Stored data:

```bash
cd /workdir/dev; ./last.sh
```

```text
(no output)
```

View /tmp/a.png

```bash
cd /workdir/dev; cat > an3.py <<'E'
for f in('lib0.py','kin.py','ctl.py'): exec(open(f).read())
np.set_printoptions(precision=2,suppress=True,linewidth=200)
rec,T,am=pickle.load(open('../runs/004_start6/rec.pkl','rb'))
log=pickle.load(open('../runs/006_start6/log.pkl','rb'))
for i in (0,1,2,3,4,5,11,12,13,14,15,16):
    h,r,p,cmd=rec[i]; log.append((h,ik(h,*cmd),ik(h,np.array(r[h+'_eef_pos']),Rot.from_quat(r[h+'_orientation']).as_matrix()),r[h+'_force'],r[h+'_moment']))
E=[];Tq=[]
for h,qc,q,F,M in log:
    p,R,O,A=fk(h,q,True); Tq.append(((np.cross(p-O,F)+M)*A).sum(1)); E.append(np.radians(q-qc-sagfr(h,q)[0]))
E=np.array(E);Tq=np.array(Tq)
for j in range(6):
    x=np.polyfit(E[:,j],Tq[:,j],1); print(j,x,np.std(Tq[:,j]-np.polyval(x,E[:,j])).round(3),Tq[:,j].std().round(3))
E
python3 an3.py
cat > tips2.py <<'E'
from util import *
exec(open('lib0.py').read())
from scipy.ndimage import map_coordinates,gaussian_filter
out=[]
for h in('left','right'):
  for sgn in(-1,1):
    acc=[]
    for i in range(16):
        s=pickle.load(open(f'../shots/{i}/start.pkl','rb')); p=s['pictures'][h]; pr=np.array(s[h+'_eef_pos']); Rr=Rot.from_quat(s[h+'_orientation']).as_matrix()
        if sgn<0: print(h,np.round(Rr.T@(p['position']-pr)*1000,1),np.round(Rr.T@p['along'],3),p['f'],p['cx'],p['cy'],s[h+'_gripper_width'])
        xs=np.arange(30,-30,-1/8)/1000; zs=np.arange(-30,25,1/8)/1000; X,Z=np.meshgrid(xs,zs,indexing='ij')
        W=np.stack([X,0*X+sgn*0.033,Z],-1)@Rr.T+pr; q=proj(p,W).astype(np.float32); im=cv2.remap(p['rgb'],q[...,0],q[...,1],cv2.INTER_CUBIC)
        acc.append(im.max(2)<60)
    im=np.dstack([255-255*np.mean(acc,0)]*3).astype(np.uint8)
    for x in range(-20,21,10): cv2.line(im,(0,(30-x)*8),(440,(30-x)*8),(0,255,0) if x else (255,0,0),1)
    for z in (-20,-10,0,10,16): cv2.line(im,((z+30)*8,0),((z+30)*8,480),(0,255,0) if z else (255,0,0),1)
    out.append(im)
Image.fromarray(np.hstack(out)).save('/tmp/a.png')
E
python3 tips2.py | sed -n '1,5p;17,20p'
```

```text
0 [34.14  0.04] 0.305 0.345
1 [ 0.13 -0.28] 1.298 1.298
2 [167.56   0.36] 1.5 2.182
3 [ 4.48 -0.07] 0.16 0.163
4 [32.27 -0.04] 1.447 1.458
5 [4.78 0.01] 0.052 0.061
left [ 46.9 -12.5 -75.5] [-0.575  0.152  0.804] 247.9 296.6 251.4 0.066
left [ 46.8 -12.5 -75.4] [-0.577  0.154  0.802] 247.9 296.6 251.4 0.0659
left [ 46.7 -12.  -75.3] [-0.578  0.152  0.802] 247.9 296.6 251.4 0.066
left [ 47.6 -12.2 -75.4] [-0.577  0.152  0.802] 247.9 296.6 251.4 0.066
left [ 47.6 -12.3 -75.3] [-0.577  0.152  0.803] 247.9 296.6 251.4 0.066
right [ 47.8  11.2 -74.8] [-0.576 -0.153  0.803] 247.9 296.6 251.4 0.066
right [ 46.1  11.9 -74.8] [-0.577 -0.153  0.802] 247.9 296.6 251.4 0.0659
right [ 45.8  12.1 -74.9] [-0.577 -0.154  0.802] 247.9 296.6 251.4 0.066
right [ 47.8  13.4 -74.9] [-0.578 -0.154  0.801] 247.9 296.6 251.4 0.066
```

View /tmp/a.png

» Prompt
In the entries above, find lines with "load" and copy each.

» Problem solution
rec,T,am=pickle.load(open('../runs/004_start6/rec.pkl','rb'))
log=pickle.load(open('../runs/006_start6/log.pkl','rb'))
        s=pickle.load(open(f'../shots/{i}/start.pkl','rb')); p=s['pictures'][h]; pr=np.array(s[h+'_eef_pos']); Rr=Rot.from_quat(s[h+'_orientation']).as_matrix()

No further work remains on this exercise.